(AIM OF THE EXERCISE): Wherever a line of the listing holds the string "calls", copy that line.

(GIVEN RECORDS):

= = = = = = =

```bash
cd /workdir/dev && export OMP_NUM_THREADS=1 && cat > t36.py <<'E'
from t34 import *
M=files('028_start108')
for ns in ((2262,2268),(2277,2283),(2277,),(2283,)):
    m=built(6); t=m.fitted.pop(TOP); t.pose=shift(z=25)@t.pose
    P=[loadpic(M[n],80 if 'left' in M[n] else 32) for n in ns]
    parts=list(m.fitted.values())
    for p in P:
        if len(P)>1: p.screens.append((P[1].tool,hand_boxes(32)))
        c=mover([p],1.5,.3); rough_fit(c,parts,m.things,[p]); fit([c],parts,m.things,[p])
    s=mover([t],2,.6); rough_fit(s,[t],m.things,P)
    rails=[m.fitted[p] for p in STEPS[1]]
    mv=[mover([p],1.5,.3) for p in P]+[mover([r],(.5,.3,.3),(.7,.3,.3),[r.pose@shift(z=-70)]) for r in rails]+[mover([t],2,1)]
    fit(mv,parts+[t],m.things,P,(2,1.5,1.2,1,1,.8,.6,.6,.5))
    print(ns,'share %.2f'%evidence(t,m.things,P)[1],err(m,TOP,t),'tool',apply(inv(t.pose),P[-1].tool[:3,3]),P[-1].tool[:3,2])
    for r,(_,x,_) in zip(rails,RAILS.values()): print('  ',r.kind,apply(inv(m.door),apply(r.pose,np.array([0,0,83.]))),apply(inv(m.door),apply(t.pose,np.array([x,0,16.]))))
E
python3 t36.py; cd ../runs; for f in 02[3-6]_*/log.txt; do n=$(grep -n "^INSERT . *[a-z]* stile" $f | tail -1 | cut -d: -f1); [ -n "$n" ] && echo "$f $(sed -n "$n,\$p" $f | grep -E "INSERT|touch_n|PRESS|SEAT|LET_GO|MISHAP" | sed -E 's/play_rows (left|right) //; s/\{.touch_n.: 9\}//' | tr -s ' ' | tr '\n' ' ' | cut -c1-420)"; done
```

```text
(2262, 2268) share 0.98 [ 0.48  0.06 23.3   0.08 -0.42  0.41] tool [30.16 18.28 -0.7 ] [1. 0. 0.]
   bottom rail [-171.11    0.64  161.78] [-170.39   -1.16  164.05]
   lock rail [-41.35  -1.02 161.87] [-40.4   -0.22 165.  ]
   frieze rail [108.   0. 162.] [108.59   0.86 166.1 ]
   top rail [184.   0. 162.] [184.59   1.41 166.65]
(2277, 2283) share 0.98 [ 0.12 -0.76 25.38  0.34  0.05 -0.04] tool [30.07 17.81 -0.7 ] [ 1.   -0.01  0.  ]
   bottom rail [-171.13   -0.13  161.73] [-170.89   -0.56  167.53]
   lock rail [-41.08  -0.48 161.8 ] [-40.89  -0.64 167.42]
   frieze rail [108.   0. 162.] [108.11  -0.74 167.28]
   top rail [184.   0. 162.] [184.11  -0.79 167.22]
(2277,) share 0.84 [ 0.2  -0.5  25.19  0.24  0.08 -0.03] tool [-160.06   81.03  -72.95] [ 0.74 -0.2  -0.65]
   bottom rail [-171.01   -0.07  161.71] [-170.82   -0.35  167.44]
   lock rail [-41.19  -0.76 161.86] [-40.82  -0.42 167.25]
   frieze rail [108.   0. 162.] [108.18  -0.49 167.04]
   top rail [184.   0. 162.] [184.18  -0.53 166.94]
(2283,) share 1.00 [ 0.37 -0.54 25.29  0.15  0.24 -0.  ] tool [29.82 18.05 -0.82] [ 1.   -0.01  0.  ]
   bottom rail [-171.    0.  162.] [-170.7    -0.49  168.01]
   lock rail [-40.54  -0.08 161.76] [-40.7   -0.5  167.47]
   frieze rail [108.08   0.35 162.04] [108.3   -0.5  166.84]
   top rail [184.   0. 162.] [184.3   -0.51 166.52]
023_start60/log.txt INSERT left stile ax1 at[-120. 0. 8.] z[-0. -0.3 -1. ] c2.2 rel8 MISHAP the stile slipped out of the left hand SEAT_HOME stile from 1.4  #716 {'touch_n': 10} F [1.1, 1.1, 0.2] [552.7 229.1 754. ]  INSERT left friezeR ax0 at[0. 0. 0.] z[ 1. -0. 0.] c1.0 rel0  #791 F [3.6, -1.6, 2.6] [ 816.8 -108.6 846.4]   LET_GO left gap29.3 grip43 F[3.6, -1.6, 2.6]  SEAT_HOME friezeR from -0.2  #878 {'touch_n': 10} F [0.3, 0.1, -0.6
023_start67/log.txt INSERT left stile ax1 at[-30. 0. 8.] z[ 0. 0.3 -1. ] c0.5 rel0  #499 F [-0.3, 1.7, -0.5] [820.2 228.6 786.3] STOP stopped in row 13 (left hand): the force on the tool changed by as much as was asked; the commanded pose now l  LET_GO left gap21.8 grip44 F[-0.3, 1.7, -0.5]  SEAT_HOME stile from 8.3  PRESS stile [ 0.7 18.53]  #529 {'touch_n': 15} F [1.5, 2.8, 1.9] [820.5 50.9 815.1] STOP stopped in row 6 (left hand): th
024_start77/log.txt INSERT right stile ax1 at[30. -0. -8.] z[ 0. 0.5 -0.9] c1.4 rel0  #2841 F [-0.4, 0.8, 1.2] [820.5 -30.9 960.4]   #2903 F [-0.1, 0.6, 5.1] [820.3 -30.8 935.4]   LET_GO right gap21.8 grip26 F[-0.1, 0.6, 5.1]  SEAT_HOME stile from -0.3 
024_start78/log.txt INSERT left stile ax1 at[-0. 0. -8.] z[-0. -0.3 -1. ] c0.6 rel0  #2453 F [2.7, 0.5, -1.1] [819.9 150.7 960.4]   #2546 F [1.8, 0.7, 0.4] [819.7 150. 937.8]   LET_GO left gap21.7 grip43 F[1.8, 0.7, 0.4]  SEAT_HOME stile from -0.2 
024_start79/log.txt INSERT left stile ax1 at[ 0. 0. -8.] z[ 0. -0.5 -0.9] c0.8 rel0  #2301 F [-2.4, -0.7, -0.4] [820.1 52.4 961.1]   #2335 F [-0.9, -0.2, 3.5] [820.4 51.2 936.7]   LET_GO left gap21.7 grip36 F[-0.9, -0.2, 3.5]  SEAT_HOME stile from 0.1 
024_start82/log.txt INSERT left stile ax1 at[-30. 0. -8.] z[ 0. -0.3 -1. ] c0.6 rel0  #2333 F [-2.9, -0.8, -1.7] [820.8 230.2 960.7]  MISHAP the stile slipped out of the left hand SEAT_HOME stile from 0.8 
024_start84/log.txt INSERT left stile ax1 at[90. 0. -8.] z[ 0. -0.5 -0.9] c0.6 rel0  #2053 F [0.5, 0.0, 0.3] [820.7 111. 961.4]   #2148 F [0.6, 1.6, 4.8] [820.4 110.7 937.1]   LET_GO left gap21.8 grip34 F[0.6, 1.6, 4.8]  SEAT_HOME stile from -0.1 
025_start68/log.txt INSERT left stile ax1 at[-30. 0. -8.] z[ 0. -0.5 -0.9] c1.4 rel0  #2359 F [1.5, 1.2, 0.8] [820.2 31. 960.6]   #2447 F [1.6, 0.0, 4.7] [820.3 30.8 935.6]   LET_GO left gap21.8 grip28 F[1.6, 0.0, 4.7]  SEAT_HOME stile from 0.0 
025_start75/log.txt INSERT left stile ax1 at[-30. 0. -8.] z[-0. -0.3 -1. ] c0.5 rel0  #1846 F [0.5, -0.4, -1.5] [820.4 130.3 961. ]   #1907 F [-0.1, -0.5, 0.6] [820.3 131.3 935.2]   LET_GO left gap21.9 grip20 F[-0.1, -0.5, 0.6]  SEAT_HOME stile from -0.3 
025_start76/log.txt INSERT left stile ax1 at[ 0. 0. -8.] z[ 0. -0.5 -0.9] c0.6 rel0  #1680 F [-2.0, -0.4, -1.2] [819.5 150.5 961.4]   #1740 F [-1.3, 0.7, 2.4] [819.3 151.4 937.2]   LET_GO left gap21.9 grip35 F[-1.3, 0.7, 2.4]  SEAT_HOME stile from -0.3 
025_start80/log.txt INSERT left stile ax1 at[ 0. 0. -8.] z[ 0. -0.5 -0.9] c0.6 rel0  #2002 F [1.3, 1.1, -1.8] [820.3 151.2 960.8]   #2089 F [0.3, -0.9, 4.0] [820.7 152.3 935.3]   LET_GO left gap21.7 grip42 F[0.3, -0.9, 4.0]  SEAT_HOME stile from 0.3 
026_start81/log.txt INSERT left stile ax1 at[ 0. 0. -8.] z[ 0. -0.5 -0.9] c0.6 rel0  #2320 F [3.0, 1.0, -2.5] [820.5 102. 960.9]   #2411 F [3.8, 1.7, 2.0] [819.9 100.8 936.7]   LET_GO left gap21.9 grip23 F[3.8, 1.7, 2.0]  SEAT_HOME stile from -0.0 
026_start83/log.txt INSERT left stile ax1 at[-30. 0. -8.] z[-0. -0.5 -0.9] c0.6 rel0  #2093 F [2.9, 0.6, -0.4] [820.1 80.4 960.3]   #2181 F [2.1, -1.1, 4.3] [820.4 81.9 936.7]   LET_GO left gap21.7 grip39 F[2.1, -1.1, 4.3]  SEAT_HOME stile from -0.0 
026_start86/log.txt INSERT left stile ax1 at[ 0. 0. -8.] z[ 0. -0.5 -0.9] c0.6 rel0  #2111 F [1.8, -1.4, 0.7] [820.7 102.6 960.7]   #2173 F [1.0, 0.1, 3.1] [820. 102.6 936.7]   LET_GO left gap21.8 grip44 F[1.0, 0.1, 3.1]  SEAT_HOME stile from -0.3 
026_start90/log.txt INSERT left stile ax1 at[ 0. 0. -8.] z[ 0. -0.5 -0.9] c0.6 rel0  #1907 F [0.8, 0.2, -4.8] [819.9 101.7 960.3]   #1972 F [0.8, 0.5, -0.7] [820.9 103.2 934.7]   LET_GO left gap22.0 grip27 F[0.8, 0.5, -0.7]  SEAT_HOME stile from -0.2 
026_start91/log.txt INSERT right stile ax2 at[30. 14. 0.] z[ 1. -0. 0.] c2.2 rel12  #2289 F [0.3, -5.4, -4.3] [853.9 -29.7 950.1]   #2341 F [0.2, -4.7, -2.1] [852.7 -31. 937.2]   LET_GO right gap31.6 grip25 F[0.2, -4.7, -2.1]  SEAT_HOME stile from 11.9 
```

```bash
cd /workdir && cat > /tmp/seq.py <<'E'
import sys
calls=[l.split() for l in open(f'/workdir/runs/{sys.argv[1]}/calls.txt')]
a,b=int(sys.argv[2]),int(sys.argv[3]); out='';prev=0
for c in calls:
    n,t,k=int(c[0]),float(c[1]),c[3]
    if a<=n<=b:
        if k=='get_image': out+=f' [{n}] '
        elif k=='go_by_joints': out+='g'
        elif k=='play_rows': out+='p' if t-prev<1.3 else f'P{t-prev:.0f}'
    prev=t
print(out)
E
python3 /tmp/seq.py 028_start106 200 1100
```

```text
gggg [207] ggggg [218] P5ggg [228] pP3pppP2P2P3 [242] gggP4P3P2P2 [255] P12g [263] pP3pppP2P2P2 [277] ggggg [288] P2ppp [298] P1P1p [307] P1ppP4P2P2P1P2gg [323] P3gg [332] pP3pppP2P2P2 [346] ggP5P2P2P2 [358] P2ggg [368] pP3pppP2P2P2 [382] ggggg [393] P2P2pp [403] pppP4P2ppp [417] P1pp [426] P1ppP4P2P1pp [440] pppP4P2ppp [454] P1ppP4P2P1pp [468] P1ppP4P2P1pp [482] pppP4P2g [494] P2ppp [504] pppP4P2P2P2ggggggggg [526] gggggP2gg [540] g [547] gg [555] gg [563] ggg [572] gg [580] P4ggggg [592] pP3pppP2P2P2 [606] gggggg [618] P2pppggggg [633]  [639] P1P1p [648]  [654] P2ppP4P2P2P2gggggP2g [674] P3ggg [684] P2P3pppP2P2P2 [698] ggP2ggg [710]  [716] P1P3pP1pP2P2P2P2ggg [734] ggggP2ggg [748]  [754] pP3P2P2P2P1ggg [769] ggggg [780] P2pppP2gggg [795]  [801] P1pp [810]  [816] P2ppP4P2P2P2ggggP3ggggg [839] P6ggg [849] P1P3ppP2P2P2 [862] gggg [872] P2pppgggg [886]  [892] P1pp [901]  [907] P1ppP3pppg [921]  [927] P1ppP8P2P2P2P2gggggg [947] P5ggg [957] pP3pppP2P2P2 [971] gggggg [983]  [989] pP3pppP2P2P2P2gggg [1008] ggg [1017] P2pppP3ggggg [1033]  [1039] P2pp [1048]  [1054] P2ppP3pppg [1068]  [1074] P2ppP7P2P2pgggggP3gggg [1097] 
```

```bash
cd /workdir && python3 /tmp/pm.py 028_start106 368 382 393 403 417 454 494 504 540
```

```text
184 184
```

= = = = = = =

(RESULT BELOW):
calls=[l.split() for l in open(f'/workdir/runs/{sys.argv[1]}/calls.txt')]
for c in calls:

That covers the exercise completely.